Bill 1012, which was introduced on March 20, failed to pass in April. It would require:

“…each law enforcement agency to ensure that its publicly available policy on the use of force incorporates the following principles: that the primary duty of all law enforcement is to preserve the life of all individuals; that deadly force is to be used only as the last resort; that officers should use skills and tactics that minimize the likelihood that force will become necessary; that, if officers
must use physical force, it should be the least amount of force necessary to safely address the threat; and that law enforcement officers must take reasonable action to stop or prevent any unreasonable use of force by their colleagues.”

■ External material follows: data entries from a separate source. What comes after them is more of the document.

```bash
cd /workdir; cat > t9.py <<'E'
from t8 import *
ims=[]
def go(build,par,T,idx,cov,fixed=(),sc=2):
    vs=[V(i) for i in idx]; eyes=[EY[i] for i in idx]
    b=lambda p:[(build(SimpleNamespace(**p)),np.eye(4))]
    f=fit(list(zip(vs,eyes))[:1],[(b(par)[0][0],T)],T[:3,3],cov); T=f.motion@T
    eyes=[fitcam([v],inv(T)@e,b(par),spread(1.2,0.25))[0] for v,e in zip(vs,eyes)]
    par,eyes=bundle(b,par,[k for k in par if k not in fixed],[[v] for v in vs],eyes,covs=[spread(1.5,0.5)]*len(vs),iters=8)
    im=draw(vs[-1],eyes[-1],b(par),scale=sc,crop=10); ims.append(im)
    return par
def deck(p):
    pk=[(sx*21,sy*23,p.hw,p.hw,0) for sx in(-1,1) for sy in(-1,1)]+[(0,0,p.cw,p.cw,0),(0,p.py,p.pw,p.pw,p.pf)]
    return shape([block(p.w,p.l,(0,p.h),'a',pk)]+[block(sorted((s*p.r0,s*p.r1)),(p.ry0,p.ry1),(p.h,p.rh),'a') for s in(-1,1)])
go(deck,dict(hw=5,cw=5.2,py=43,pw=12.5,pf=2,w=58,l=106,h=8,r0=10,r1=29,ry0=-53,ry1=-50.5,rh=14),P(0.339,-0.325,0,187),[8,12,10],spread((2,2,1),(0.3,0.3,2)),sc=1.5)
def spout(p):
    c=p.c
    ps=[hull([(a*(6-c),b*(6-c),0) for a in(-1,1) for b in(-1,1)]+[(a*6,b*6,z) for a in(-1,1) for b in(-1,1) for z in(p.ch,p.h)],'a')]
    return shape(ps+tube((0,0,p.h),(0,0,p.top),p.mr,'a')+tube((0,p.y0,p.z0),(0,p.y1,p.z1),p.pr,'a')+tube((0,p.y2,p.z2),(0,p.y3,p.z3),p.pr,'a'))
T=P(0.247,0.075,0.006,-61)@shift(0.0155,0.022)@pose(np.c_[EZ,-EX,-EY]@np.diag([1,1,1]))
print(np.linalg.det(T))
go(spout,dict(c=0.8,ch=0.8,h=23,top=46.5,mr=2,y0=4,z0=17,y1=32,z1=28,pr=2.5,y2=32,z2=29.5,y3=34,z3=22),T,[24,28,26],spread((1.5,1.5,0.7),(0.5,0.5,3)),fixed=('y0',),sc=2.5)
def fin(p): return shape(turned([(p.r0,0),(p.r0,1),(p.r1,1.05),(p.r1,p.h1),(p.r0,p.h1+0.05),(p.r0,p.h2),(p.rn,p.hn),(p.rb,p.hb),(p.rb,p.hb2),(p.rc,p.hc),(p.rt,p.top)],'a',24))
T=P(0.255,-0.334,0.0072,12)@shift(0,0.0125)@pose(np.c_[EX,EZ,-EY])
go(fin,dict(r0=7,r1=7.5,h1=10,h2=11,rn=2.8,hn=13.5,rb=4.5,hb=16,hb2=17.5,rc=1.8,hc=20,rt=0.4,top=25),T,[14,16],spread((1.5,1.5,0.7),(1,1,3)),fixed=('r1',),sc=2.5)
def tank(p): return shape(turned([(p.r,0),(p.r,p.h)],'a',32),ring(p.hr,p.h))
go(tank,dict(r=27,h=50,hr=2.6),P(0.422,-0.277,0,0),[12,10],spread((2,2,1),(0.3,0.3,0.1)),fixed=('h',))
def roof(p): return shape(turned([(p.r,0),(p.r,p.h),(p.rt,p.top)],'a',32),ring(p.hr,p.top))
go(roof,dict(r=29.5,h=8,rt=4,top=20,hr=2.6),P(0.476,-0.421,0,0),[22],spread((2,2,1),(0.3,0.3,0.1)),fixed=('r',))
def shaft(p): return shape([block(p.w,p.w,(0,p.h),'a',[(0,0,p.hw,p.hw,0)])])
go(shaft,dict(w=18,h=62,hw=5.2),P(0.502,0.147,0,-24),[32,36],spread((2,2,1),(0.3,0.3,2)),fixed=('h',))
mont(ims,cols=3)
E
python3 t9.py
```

The bill would also prohibit the disciplining of a law enforcement officer for reporting a violation of the agency’s policy regarding the use of force. The representatives presenting the bill say it would require the Law Enforcement Standards Board to develop a model use of force policy for law enforcement agencies that “must address interactions with individuals with mental disorders, alcohol or drug problems, dementia disorders, and developmental disabilities; limit the use of force against vulnerable populations; and include other best practices that LESB identifies.”

Gov. Evers released a statement in response to the in-custody death of George Floyd in Minneapolis and the protests occurring throughout the state, saying in part, “We must confront society’s comfort with racism. We must re-establish trust with communities of color. We must be willing to listen, we must be willing to be uncomfortable, we must be willing to do the work.”